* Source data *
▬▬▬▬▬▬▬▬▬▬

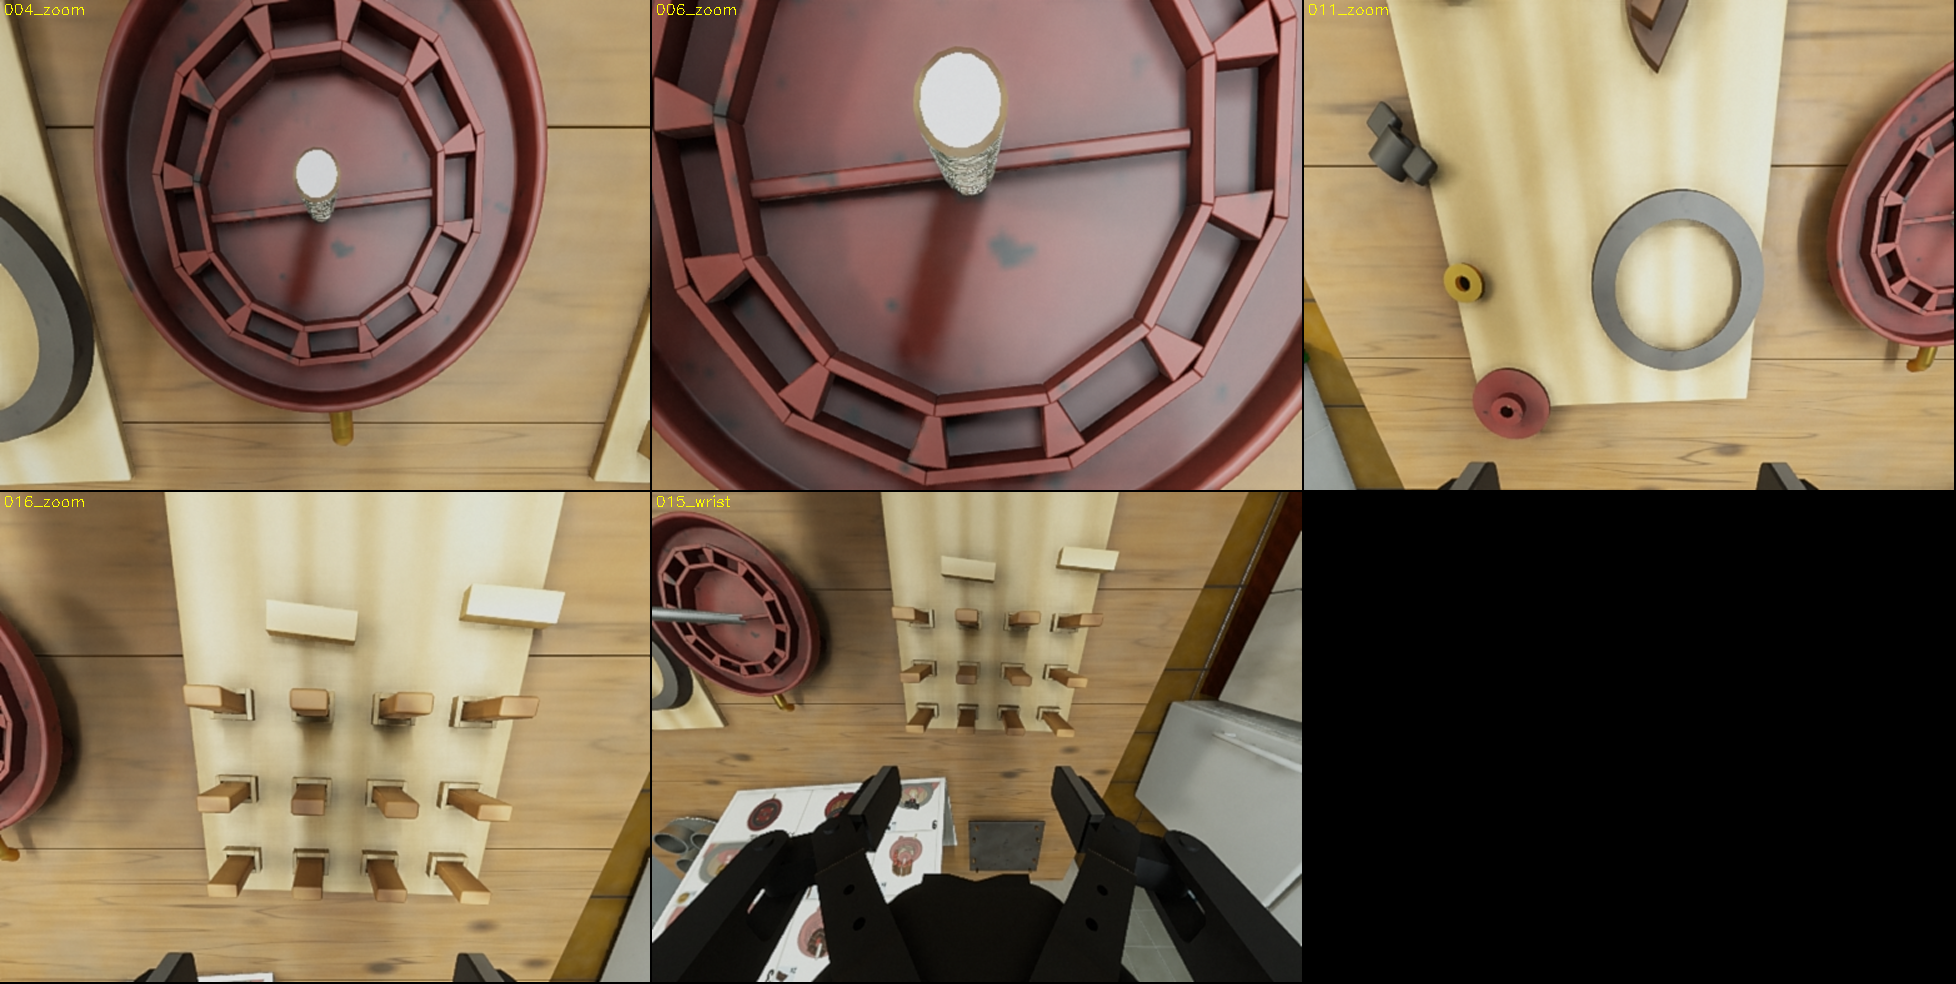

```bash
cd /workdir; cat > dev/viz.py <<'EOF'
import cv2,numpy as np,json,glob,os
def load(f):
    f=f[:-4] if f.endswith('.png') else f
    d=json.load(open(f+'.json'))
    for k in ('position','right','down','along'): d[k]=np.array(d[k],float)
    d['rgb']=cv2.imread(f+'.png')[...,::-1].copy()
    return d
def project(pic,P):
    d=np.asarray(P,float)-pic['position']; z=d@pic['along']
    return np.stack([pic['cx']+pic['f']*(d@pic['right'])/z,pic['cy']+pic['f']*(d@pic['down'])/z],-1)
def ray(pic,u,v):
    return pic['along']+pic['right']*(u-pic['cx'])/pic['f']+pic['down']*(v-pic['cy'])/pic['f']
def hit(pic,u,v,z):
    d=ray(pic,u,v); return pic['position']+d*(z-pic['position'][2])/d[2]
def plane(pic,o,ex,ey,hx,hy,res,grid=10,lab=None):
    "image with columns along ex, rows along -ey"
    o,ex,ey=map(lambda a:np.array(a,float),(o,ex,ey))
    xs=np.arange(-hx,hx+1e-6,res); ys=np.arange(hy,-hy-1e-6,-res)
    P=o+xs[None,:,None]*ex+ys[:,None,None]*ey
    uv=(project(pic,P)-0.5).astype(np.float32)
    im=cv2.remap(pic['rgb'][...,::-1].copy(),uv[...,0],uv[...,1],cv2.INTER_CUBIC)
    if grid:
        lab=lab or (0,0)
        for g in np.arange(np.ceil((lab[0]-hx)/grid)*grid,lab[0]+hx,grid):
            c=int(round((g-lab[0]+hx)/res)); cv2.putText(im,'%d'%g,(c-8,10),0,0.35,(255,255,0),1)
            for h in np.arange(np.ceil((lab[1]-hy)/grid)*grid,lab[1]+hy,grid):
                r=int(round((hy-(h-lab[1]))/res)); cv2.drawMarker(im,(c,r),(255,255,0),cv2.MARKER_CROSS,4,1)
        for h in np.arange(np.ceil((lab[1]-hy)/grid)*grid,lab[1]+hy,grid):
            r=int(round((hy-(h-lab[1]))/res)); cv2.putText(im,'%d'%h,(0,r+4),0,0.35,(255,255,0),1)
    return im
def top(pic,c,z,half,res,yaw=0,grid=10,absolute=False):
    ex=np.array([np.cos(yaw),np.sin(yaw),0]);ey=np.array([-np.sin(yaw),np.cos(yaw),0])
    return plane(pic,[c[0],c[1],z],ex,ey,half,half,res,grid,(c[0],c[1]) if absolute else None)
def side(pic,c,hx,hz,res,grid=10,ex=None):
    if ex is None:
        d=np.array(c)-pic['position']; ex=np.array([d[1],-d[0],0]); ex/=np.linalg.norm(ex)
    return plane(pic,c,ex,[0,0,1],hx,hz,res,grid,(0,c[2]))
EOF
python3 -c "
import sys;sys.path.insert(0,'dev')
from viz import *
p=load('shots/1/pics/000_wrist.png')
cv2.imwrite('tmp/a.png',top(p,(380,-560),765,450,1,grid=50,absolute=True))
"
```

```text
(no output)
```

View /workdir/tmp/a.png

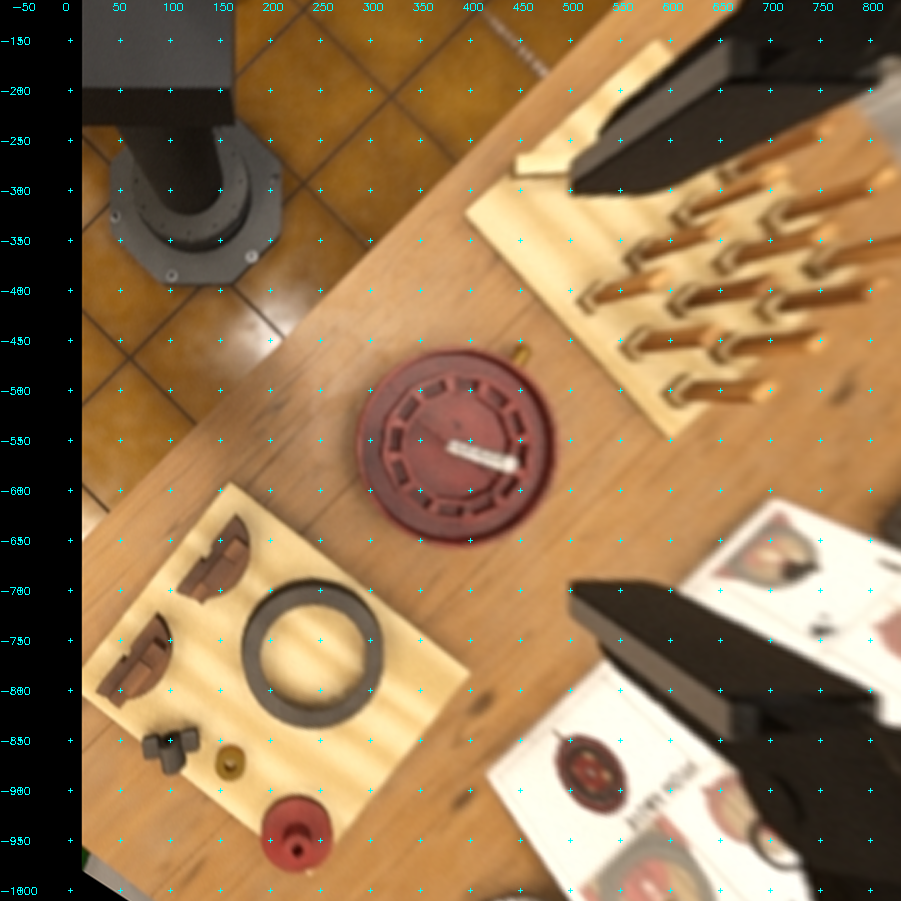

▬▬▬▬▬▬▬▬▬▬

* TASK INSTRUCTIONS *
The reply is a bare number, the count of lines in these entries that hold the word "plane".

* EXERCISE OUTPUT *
3